If on the other hand the value might not be present in Fa, but Fa is sorted, you can search for values larger than value_to_find and take the first such index:
find(Fa>=value_to_find,1);
If your problem is more complicated than that, look at Andreys answer.
Andrey's solution works in principle, but the code presented here does not. The problem is with the definition of the segments, which yields a vector of 0's and 1's, whereafter the call to "t(segments(i))" results in an error (I tried to copy & paste the code - I hope I did not fail in that simple task).

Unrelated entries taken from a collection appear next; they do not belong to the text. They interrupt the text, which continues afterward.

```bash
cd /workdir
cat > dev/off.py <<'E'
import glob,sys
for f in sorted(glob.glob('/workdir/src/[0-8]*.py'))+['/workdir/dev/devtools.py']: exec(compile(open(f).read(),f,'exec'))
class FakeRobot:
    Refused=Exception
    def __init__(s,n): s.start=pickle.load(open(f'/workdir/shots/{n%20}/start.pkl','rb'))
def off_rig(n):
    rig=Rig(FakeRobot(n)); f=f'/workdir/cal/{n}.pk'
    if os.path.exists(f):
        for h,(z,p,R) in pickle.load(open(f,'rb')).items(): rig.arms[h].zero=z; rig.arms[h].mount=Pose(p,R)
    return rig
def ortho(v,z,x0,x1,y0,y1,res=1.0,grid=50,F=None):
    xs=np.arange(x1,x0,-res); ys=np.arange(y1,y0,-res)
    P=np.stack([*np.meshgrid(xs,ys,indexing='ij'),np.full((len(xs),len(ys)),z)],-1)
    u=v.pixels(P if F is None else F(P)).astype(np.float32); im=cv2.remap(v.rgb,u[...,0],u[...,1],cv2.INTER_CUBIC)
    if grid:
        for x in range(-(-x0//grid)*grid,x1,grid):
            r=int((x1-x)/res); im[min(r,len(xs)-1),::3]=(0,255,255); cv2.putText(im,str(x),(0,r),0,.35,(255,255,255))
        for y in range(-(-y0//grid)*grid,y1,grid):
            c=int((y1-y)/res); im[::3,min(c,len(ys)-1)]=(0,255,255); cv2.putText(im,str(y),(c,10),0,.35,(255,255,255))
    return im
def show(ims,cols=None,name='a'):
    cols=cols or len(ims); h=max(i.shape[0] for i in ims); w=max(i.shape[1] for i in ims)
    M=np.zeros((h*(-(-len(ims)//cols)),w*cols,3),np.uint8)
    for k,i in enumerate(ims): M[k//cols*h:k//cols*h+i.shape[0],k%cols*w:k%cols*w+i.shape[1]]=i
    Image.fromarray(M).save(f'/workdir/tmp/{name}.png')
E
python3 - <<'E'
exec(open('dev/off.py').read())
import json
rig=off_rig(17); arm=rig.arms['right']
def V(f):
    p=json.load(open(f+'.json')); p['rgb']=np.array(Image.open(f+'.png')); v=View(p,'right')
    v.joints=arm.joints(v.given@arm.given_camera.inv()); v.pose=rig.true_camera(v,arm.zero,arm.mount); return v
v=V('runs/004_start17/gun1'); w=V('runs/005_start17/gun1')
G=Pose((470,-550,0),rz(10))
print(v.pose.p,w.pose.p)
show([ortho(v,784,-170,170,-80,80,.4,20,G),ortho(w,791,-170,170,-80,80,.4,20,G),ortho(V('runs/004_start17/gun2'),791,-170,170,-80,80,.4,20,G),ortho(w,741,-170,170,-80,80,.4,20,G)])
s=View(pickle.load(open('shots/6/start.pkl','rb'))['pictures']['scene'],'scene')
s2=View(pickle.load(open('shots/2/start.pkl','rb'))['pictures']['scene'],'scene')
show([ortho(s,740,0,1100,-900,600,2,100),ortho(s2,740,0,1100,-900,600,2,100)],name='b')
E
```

I made a small change to the definition of the segments. It might be done more elegantly. Here it is:
t = 1900:10:1990;
p = [75.995 91.972 105.711 123.203 131.669...
150.697 179.323 70.212 226.505 249.633];
val = 140;
figure;plot(t,p,'.-');hold on;
plot( [min(t),max(t)], [val val],'r');
p1 = p - val;
tn = 1:length(t);
segments = tn([abs(diff(sign(p1)==1)) 0].*tn>0);
for i=1:numel(segments)
x(1) = t(segments(i));
x(2) = t(segments(i)+1);
y(1) = p1(segments(i));
y(2) = p1(segments(i)+1);
m = (y(2)-y(1))/(x(2)-x(1));
n = y(2) - m * x(2);
index = -n/m;
scatter(index, val ,'g');
end
interpolate the entire function to a higher precision. Then search.
t = 1900:10:1990;
p = [75.995 91.972 105.711 123.203 131.669...
150.697 179.323 203.212 226.505 249.633];
precision = 0.5;
ti = 1900:precision:1990;
pi = interp1(t,p,ti);
now pi holds all pi values for every half a year. Assuming the values always increase you could find the year by max(ti(pi < x)) where x = 214.8585. Here pi < x creates a logical vector used to filter ti to only provide the years when p is less than x. max() is then used to take the most recent year, which will also be closest to x if the assumption that p is always increasing holds.
The answer to the most general case was given above by Andrey, and I agree with it.
For the example that you stated, a simple particular solution would be:
interp1(p,t,214.8585)
In this case you are solving for the year when a given population is known.
This approach will NOT work when there is more than one solution. If you try this with Andrey's values you will only get the first solution to the problem.